Here’s How Bostonians Can Celebrate Mezcal and Its Rich Mexican History
October celebrates National Mezcal Day, but what does that mean for Bostonians? If you’ve never tried the spirit, maybe all you know about it is that it’s not tequila (or maybe you didn’t even know that). The strong, definitive flavor gives mezcal a distinct identity, but its character comes from more than its taste. When you’re sipping smoky drinks to celebrate the chillier fall days, mezcal can be the perfect base—but appreciating the spirit’s deeply rooted history enriches the drinking experience that much more.
Mezcal comes from nine regions across Mexico and is distilled from various wild agave species, whereas tequila is distilled exclusively from blue agave. Clase Azul México, an iconic and refined mezcal and tequila brand, celebrates that geography, ancestry and culture in each of its artisanal mezcals. Each type of mezcal carries the signature of the soil and conditions from which it was cultivated—and that delicate, intentional craftsmanship makes Clase Azul’s spirit perfect for mezcal enthusiasts and mezcal newbies alike. Plus, Clase Azul supports Fundacion Causa Azul, a non-profit organization committed to empowering artisan communities in Mexico and preserving Mexico’s heritage and legacy, which enhances the authenticity of each drink and makes each decanter visibly reminiscent of its cultural landscape.

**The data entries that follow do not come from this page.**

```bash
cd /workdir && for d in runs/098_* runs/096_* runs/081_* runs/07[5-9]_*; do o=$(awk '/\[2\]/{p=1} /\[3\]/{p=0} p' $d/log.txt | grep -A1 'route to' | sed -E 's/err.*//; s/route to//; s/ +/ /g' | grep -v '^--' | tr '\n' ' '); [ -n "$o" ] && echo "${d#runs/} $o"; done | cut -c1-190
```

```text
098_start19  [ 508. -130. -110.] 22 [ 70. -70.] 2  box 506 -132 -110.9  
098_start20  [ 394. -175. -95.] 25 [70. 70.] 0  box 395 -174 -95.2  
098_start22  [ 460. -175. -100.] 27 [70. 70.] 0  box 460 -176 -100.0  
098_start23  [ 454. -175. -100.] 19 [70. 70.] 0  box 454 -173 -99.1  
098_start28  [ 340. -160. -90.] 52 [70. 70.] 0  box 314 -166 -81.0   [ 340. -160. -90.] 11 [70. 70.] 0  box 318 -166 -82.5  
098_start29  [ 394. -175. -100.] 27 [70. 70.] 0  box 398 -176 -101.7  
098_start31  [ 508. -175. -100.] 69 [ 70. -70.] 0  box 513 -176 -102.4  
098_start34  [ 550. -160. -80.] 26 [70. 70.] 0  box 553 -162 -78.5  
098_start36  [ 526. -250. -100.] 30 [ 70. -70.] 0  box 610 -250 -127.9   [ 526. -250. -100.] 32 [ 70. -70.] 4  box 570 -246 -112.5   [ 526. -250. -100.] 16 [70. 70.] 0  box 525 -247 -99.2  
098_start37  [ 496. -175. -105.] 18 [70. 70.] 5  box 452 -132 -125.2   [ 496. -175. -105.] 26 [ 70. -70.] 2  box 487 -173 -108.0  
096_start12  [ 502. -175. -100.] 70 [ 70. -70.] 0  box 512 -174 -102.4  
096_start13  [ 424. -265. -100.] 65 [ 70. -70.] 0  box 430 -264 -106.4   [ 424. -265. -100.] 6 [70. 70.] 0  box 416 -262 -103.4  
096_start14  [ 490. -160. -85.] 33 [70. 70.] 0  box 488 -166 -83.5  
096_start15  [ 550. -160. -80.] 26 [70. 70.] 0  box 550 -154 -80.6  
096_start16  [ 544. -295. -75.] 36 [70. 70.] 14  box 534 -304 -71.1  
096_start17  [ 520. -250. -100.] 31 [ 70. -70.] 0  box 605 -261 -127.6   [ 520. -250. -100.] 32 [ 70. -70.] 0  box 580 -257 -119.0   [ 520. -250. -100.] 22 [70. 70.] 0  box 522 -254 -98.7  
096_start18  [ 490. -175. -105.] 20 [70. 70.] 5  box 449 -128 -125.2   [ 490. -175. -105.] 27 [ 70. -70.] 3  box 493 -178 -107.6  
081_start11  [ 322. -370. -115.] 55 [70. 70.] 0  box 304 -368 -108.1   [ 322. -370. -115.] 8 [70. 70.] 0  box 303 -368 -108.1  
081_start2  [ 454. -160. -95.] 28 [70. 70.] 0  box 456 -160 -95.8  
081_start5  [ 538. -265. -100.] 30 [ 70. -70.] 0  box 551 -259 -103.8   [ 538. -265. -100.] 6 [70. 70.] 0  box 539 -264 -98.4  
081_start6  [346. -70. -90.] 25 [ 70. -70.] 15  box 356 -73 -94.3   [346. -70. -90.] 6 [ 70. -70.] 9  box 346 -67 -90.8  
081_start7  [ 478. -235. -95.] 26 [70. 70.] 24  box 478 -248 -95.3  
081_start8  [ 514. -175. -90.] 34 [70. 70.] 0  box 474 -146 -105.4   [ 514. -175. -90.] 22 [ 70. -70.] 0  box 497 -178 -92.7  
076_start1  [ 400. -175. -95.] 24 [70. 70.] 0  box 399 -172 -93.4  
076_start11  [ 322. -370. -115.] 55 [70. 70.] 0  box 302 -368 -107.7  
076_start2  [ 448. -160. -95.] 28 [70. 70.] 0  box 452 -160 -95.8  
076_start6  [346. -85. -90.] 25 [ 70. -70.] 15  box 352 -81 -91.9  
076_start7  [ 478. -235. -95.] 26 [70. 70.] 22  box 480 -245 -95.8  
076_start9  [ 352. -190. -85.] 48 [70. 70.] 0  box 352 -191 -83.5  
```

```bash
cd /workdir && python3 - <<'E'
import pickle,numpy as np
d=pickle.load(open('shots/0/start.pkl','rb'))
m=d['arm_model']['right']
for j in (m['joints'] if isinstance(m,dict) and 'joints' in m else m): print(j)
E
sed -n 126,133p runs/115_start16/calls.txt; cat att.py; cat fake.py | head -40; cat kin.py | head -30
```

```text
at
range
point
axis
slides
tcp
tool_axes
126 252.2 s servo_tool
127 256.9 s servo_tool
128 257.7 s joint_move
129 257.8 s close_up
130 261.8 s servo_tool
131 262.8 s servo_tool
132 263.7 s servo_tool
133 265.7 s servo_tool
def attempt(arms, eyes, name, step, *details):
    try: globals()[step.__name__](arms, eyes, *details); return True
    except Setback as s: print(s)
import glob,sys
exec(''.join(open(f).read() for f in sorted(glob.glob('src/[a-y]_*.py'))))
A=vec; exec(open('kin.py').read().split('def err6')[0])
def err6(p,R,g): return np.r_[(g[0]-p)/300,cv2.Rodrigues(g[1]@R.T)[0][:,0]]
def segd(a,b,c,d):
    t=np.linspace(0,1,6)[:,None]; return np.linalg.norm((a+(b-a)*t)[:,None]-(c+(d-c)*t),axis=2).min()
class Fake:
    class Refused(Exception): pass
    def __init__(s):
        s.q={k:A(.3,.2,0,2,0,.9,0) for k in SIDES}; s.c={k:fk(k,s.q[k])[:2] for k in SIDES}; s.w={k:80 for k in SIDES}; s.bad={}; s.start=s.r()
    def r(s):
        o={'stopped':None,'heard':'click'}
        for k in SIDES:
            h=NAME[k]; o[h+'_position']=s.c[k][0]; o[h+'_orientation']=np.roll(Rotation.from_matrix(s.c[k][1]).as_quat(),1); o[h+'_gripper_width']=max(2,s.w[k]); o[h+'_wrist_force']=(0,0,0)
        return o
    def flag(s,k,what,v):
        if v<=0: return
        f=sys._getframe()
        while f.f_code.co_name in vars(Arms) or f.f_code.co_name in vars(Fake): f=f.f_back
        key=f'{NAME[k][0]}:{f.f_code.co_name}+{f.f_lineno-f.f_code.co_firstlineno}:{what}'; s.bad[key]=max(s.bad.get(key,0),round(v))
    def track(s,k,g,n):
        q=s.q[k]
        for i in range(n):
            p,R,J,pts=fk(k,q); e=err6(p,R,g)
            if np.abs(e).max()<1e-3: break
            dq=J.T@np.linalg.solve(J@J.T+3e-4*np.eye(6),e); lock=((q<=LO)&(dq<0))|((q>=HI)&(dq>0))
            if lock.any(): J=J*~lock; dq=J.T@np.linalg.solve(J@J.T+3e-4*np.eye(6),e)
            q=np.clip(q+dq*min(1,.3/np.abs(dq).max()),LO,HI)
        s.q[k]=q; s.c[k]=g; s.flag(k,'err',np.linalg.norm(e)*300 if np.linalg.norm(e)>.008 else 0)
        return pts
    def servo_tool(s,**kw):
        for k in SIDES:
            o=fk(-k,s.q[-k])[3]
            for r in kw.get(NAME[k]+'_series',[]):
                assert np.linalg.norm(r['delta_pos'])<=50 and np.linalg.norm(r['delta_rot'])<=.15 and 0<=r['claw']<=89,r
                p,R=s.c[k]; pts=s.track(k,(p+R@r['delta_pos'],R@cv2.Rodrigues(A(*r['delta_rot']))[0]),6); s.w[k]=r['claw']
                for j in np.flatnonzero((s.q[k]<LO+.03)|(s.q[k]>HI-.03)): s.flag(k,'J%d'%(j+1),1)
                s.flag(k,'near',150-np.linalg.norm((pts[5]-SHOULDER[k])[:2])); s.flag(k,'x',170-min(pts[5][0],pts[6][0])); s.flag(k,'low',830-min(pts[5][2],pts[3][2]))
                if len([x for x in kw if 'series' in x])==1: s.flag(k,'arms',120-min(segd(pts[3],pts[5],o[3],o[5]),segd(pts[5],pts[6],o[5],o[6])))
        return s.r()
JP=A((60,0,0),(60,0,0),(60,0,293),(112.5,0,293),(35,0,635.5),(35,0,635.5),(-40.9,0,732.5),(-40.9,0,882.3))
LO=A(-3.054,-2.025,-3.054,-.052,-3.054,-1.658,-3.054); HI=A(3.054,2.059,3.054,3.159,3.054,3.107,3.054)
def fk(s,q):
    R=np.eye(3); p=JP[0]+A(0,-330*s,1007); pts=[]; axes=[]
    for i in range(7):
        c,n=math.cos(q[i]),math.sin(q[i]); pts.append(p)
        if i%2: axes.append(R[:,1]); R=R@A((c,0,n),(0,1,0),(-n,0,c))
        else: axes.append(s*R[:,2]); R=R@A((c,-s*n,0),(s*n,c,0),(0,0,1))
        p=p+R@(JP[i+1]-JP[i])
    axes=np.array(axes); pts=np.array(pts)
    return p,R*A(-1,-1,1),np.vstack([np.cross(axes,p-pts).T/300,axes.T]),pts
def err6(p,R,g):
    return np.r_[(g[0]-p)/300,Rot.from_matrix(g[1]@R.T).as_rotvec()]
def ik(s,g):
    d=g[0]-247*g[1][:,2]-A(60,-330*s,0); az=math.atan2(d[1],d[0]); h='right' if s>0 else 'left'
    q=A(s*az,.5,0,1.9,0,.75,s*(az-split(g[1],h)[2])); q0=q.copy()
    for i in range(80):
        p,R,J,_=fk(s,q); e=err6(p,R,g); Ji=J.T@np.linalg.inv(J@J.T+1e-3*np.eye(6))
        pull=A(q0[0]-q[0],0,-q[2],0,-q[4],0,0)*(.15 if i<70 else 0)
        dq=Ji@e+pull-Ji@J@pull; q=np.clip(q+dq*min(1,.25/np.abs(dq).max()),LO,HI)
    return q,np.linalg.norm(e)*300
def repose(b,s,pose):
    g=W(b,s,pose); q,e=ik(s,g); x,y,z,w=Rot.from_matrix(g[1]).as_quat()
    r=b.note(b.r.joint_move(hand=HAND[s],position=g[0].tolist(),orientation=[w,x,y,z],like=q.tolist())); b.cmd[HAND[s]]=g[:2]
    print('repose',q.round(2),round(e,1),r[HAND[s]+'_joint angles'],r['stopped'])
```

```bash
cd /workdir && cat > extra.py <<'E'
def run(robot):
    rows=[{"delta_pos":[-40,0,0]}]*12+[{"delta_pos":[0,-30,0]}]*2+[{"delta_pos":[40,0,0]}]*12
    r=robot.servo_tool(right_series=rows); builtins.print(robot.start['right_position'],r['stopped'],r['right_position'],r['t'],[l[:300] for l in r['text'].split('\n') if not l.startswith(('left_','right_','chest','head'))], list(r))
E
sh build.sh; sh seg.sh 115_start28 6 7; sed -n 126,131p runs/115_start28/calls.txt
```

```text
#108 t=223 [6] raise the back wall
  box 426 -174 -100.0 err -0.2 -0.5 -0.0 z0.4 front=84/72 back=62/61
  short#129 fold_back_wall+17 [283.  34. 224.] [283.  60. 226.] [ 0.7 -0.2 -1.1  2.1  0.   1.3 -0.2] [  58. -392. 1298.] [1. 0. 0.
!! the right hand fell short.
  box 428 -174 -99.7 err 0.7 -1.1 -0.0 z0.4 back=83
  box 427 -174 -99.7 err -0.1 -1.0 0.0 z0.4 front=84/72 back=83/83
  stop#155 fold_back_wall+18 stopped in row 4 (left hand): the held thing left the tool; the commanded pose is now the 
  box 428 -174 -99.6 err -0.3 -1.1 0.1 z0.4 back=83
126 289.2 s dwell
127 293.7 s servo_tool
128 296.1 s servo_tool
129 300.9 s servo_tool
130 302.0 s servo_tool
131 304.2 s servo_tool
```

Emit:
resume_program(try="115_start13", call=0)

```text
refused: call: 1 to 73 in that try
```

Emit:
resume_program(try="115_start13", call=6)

And though a trip to Mexico might not be on your calendar this fall, with the right drink, you can celebrate an authentic National Mezcal Day in New England. Here are three unique mezcals, hailing from different regions of Mexico, to try this season that’ll transport you to a traditional Mexican landscape.
Clase Azul Mezcal Durango
Simple Pairings: orange, avocado, parmesan, Pecorino Romano, white chocolate, ruby chocolate
Made with Cenizo Agave
Boasting a crystal-clear coloring and a spiced, smoky finish, Clase Azul Mezcal Durango is crafted by artisans, using cenizo agave. That agave is native to the semi-arid highlands of Durango, a little-explored highland with climactic extremes and spring waters, in Northern Mexico—and the agave cores are cooked slowly in pit ovens over firewood and volcanic rocks. That delicate process, carried out by careful artisans who take their time, yields the spirit’s smoky character and charred agave notes. Those notes are complemented by other flavors, like tejocote pulp, fresh rosemary and lemon peel, all of which contribute to a singular and rich drinking experience.
Visually, the spirit’s decanter is adorned by a beautiful, floral and geometric beaded cap—which was handmade through the individual application of colored beads. Complete with the emblem of Clase Azul Mexico, this spirit symbolizes the brand’s transformative spirit and attention to the human details that make this drink so significant.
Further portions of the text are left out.